Python. In the case of Python, write you program in the file inference.py. Your program must be able to be run as follows:

$ python inference.py [graphfile] [queryfile]

At the moment, only an older version of Python (version 2.7.5) is supported on the school servers. If you are not familiar enough with this version of Python, PLEASE DO NOT USE PYTHON for the assignment.


1.3 Expected run time

Your program must be able to terminate within 1 minutes on the server.


1.4 Web Submission Instructions

You must submit your program on the Computer Science Web Submission System. This means you must create the assignment under your own SVN repository to store the submission files.

The SVN key for this submission is

2021/s1/ai/assignment3

The link to the Web Submission System used for this assignment is:

https://cs.adelaide.edu.au/services/websubmission/


After submit your codes through SVN, navigate to 2021, Semester 1, Artificial Intelligence, Assignment 3 (for COMP SCI 3007 7059 students). Then, click Tab “Make Submission" for this assignment and indicate that you agree to the declaration. The automark script will then evaluate your codes.


1.5 Assessment

Your code will be compiled and run, testing its outputs for the two networks with several queries each. Two example queries have been provided to you. Since the results are stochastic, the query answers will not be exact and will vary from run to run. The answers will therefore be tested against a tolerance of ±1 (i.e. your answers must be within 1% of the true values), so you must ensure convergence to this level of precision (by giving more samples). If it passes all tests you will get 10% of the overall course mark. The objective of the tests is to check for the correct operation of your implementation. Hence, the basis of the assessment is to compare your results against the expected results.

Although it is an auto-assessment, I will randomly pick up some codes to check manually.


1.6 Due date and late submission policy

This assignment is due by 11:59pm Friday 11 June. If your submission is late the maximum mark you can obtain will be reduced by 25% per day (or part thereof) past the due date or any extension you are granted.


3. Part-of-Speech Tagging – Viterbi (5 marks)

In this part, you will do POS tagging via Viterbi algorithm for the sentence Janet will back the bill. This is the example in our lecture and also in the textbook here (https://web.stanford.edu/~jurafsky/slp3/8.pdf).

The transition probabilities computed from the WSJ corpus without smoothing are in the table below. Rows are labelled with the conditioning event; e.g., P( VB |MD ) is 0.7968.
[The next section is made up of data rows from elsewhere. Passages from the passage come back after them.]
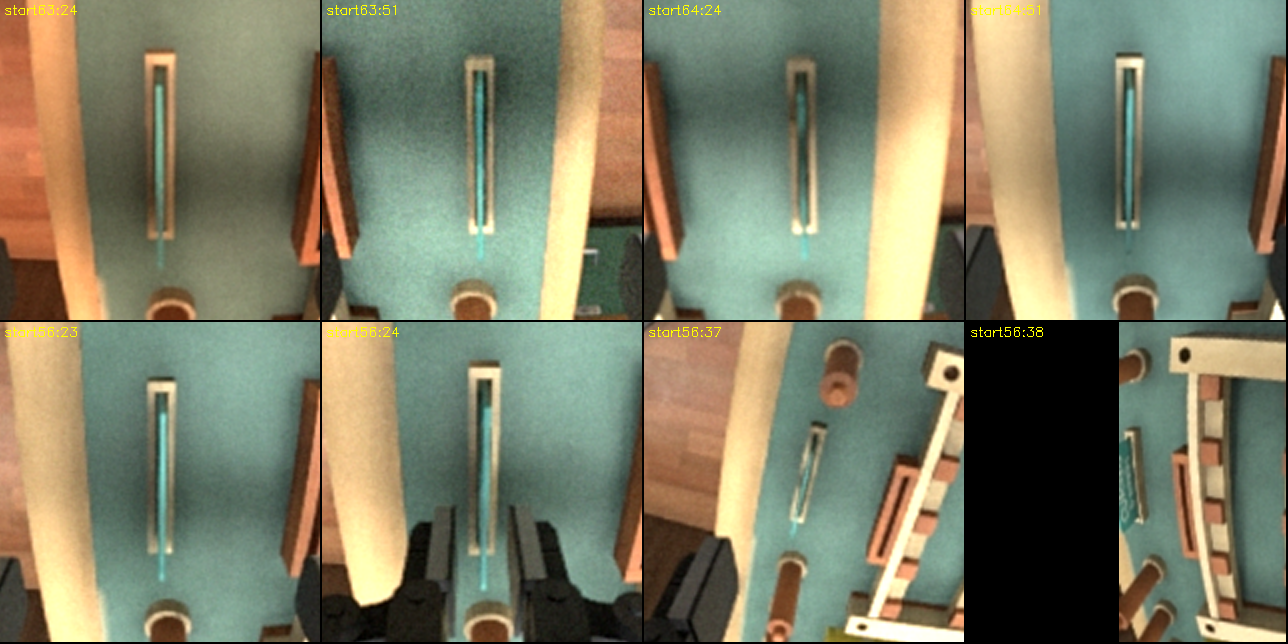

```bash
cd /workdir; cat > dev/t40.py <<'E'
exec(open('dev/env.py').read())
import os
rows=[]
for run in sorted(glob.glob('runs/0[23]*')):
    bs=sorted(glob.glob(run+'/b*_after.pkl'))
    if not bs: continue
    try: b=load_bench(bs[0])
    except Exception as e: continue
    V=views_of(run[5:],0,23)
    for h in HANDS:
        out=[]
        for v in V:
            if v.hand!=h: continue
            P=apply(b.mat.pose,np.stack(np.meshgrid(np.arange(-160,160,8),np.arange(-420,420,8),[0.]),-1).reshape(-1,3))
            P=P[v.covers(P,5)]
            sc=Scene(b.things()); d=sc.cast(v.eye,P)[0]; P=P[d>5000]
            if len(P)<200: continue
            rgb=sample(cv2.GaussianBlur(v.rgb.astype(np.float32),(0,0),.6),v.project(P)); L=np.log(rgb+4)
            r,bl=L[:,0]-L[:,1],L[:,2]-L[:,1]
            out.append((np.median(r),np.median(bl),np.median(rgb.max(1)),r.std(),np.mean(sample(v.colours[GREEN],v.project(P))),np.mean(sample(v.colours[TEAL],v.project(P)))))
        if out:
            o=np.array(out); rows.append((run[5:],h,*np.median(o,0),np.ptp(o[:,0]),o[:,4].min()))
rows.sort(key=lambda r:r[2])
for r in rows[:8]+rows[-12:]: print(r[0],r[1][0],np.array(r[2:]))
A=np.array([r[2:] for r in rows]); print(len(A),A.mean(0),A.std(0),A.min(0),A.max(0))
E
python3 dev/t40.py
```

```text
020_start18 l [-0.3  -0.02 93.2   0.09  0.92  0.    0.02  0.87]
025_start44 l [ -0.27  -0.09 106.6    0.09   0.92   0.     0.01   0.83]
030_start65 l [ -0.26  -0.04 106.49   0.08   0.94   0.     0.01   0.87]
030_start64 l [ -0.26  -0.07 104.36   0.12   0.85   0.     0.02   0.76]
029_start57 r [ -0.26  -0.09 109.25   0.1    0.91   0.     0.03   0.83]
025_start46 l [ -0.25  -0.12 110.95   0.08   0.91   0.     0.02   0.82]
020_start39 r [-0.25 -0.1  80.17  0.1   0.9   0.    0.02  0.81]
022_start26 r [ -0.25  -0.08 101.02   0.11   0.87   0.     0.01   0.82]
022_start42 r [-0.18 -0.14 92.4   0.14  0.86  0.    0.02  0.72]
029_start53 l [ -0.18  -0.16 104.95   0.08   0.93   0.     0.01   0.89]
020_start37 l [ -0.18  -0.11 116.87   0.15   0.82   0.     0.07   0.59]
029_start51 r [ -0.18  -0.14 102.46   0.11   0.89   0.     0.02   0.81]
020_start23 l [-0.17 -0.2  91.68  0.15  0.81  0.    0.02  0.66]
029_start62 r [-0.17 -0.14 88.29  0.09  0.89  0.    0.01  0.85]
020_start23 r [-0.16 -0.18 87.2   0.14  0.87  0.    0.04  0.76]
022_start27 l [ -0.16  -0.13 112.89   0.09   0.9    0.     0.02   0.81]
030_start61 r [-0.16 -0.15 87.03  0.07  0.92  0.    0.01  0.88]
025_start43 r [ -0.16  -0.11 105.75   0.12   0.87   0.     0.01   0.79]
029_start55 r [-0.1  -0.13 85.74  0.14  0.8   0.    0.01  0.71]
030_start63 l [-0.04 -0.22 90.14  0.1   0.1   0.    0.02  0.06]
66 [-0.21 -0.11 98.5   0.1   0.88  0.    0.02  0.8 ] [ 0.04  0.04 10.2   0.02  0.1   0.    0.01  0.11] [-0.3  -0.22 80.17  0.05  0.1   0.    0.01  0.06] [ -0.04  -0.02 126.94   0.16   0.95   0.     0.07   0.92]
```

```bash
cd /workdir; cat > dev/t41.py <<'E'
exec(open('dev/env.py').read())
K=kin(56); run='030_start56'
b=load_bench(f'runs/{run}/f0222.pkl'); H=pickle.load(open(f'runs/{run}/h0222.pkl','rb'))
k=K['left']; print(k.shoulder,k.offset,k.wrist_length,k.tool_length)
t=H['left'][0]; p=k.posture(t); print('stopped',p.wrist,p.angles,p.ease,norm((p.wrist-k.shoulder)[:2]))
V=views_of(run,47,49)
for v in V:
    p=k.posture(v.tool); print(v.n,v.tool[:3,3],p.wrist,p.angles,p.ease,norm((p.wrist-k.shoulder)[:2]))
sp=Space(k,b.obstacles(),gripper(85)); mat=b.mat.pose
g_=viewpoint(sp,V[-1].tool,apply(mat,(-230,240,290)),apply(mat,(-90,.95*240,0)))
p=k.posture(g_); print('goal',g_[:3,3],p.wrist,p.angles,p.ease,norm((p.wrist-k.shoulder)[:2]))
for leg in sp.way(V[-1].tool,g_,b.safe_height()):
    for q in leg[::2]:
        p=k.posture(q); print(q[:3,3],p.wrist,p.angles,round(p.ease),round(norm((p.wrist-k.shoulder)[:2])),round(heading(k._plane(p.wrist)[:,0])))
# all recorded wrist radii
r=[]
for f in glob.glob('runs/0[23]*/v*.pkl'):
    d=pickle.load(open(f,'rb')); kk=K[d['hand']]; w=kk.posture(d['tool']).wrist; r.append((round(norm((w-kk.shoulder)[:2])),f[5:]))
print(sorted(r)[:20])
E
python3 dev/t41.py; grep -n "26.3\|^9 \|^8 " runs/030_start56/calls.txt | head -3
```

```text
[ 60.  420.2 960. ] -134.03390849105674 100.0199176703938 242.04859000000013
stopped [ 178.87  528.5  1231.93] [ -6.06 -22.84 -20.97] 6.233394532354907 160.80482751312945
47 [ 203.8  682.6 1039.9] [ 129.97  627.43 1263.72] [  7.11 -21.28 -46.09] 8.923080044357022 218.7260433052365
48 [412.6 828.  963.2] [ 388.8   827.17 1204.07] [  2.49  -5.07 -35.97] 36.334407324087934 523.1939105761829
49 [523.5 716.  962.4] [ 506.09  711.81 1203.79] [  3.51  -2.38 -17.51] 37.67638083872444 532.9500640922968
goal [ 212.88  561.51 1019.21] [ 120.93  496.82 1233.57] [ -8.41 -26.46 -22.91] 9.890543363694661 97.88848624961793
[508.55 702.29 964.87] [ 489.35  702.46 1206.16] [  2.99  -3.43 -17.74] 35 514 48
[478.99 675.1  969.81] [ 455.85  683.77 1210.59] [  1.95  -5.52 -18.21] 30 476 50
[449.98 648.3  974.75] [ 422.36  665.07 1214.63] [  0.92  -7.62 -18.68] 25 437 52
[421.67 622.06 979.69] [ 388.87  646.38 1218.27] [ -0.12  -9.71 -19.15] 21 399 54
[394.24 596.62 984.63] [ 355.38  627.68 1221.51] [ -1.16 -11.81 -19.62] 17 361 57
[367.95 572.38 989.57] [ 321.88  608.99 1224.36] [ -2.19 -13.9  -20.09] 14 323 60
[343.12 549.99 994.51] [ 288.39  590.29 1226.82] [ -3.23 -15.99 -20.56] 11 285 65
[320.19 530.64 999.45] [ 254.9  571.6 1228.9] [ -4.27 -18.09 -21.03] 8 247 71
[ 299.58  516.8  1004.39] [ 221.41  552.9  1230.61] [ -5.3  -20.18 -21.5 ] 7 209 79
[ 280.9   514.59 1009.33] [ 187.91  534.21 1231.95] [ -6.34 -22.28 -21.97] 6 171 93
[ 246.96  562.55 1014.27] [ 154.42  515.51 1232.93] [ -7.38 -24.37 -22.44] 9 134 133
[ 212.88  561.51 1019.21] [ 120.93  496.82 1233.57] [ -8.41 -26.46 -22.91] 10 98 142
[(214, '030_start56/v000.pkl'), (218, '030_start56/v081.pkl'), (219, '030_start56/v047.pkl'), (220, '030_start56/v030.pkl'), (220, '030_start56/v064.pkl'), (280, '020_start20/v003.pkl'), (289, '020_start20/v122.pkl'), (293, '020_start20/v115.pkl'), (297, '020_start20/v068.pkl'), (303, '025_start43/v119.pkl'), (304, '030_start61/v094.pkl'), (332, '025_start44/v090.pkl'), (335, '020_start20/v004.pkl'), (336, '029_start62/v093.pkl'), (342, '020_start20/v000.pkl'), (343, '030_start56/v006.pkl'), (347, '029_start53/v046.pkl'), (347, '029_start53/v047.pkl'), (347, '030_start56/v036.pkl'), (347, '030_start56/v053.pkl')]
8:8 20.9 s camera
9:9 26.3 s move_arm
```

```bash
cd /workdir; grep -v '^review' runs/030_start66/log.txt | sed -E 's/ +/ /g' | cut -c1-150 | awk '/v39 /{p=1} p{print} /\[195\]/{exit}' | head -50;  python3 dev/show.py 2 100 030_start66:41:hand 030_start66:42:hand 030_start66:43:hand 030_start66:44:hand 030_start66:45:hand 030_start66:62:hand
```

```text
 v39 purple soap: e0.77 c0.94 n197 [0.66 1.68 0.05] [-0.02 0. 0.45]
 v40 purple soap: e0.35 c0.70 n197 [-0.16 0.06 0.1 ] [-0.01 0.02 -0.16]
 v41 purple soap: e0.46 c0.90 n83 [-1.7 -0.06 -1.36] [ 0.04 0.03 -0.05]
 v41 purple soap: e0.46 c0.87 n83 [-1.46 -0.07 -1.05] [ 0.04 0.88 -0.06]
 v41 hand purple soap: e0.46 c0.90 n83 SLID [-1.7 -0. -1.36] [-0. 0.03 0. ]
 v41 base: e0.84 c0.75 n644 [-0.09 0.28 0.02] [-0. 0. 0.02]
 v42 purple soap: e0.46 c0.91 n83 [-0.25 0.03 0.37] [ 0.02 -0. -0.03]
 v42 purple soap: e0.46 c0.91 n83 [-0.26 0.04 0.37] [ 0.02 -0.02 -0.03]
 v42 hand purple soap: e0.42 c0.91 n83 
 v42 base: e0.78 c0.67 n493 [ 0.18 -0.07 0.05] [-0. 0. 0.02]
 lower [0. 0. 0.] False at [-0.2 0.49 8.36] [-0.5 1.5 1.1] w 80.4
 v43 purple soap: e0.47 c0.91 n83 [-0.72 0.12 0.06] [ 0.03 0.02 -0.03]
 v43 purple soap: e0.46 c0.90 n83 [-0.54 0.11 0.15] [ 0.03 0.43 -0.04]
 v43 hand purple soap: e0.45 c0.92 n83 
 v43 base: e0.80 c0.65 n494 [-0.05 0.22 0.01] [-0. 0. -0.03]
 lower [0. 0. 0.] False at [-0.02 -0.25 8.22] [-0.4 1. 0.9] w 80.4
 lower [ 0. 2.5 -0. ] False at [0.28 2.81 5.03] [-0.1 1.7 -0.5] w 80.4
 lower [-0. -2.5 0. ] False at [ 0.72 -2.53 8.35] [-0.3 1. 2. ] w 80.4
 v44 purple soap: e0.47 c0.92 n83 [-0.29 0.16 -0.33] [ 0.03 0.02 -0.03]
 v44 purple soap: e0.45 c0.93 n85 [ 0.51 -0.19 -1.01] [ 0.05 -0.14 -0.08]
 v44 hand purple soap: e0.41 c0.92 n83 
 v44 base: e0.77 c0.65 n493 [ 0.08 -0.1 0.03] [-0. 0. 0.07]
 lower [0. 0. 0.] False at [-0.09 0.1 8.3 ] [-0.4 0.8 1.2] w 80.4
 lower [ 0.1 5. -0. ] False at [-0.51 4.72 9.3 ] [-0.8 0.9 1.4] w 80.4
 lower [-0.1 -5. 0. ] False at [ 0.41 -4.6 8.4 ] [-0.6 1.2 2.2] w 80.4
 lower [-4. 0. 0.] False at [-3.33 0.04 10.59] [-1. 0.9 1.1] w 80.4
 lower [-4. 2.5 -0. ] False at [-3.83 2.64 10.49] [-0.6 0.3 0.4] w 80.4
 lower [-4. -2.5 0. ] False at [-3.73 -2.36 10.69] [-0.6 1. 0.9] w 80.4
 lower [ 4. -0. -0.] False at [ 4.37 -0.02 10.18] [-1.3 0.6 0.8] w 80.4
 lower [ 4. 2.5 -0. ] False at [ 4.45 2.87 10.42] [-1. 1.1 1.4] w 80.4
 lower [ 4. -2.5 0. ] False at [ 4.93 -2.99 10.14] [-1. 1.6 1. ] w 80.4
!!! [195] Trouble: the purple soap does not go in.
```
The Observation likelihoods computed from the WSJ corpus without smoothing are in the following table:

The computation for the three columns are shown in the following figure:


3.1 The task

In this task, you need to calculate v3(3). Note that the computation of v1(1) to v1(7) and v2(2) are provided in the lecture slides and the textbook. To compute v3(3) you first need to compute v2(1), v2(3), v2(4) ,v2(5), v2(6), v2(7).

For PG students, you need to further calculate v4(7). Note that to compute v4(7), you need to know v3(1) to v3(7).


3.2 Deliverable

You will provide your exact working for the computation of v2(1), v2(3), v2(4) ,v2(5), v2(6), v2(7) and v3(3) and the final tag sequence into a report in pdf format. You need to write the detailed process and the results. Using equations provided by your text editor. Hand-written equations (e.g., in image format) will not be marked.

Please submit the pdf to MyUni, Assignment 3

(https://myuni.adelaide.edu.au/courses/64835/assignments/220569).


3.3 Assessment

Use correct equation, correct value to compute, and get correct results.

UG: 5 marks for v3(3), include intermediate results

PG: 2 marks for v3(3), 3 marks for v4(7), include intermediate results.


3.4 Due date and late submission policy

This assignment is due by 11:59pm Friday 11 June. If your submission is late the maximum mark you can obtain will be reduced by 25% per day (or part thereof) past the due date or any extension you are granted.